The leading medical journal of UK Lancet in October 2004 reported the death toll associated with the invasion and occupation of Iraq may be higher than 100,000.World Food Program reported “significant countrywide shortages of rice, milk and infant formulas”. Acute malnutrition doubled within 16 months of the occupation of Iraq to the level of Burundi, well above Haiti and Uganda, a figure that translates to approximately 4000000 Iraqi children suffering from ‘wasting’, a condition characterized by chronic diarrhea and dangerous deficiencies of proteins .We provide food, childcare, maternity care( amidst the warfare infant mortality rates record improvements) and a free education to the children in LTTE controlled areas. If the LTTE provided more space all the facilities offered to the people in the South would have reached them. Sadly the LTTE rob their own people of what is provided by the government and charitable organizations both local and foreign. This is not an unusual phenomenon among terrorist organization worldwide for their survival.
Here in Sri Lanka under UN/ICRC supervision we transport food supplies to the affected areas in our vehicles at our expense to our citizens. This is amidst the attempts of the LTTE to disturb the supplies and create a situation to get international attention. We ferry the food provisions supplied by concerned India to the people in the LTTE controlled areas.

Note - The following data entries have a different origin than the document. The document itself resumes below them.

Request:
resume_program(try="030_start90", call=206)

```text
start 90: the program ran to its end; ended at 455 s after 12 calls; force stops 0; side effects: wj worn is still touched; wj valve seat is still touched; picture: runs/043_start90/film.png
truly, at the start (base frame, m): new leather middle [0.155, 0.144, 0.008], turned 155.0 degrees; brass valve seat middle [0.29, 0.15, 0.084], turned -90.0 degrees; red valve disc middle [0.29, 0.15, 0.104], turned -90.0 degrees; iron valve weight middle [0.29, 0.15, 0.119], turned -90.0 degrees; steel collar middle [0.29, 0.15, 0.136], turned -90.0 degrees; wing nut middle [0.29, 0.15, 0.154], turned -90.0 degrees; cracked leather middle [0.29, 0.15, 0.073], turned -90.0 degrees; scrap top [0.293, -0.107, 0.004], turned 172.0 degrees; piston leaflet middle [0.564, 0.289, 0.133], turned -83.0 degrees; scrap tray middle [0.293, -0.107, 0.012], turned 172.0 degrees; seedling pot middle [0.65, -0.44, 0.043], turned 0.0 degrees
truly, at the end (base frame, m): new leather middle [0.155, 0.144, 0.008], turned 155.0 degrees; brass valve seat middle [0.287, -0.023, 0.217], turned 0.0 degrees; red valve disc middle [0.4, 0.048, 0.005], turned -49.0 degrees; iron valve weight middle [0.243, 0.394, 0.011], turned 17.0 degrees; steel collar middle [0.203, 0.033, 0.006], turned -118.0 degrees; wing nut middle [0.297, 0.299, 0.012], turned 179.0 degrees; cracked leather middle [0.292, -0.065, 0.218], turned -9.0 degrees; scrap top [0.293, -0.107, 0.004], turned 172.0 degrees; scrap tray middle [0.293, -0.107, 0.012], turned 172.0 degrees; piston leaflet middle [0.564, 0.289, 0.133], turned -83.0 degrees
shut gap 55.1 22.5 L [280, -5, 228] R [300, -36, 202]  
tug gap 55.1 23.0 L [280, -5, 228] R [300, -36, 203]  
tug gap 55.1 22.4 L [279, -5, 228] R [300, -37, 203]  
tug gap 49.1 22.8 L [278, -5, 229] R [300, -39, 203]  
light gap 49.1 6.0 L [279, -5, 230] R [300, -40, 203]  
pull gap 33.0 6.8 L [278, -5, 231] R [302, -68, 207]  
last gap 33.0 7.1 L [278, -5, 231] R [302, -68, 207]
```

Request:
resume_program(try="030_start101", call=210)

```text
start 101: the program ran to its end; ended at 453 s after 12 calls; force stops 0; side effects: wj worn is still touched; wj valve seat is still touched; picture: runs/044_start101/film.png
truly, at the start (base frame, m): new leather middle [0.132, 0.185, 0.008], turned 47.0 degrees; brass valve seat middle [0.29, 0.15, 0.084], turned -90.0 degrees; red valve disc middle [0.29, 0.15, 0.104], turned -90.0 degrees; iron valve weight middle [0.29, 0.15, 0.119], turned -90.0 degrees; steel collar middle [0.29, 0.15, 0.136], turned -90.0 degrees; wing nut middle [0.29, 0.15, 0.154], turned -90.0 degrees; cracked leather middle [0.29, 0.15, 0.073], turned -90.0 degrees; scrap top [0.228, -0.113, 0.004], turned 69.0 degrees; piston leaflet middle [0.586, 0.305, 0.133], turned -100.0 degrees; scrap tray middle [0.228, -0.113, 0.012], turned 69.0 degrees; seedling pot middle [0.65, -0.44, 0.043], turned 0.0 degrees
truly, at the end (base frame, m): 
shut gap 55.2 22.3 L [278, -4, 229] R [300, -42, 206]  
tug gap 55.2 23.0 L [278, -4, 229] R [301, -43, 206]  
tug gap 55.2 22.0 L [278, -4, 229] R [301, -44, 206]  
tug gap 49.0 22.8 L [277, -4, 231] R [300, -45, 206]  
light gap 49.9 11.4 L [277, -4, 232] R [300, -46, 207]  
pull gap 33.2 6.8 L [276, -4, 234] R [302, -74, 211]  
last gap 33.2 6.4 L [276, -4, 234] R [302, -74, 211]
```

The US military denied access to the Iraqi Red Crescent to Falluja which amounts to a gross violation of international humanitarian law. Sir Nigel Young CEO of British Red Cross condemned it as a dangerous precedent.
The bombing campaign in Falluja was directed to empty the city but not the male population between ages 15 to 45; they were not permitted to flee Falluja to ensure the bombing reached the required target. . In Falluja babies and pregnant mothers unable to leave were killed because the attackers who ordered their flight thereupon cordoned off the city, closing the exit roads.(Micheal Byers- War Law: An Introduction to International Law and Armed Conflict page 85).
We provide safe passages for the civilians to make the crossing to government controlled areas and on arrival make them welcome and provide facilities which they admit are superior to what they had to endure under the LTTE.
The UN Special Rapporteur on Right to Food Jean Zieglar accused US and UK troops in Iraq of “breaching international law by depriving civilians of food water in besieged cities as they seek to flush out the militants”. He also alleged that US forces “cut off or restricted food and water to encourage residents to flee before the assault”. He further stated” using hunger and deprivation of water as a weapon of war against the civilian population {in} flagrant violation of the Geneva Conventions” Reuters 15 October 2005; also Los Angeles Times and Boston Globe and London Independent 15.Oct 2005.The ruined city of 250000 in Falluja was devoid of electricity, running water and schools.
After a 30 year war in a highly affected economy, we still have the strength and the determination to provide welfare facilities to people in LTTE controlled territory. Compare it with the facilities the LTTE are providing the Tamil people? Is it fair criticism to fault us for human rights violations especially when we have freed the people in the East and provided them with an opportunity to enjoy the benefits of democracy and launched on a campaign to usher development and rehabilitate the people. Why cannot those who criticize ask themselves have not the conditions in the East improved after the LTTE were ousted? Compare life then to now.
The government must be criticized and condemned for its lapses for democracy to flourish. It cannot be limited or restricted or truncated. The priority is to free the people from the menace of terrorism. Are you with us or with them, the terrorists?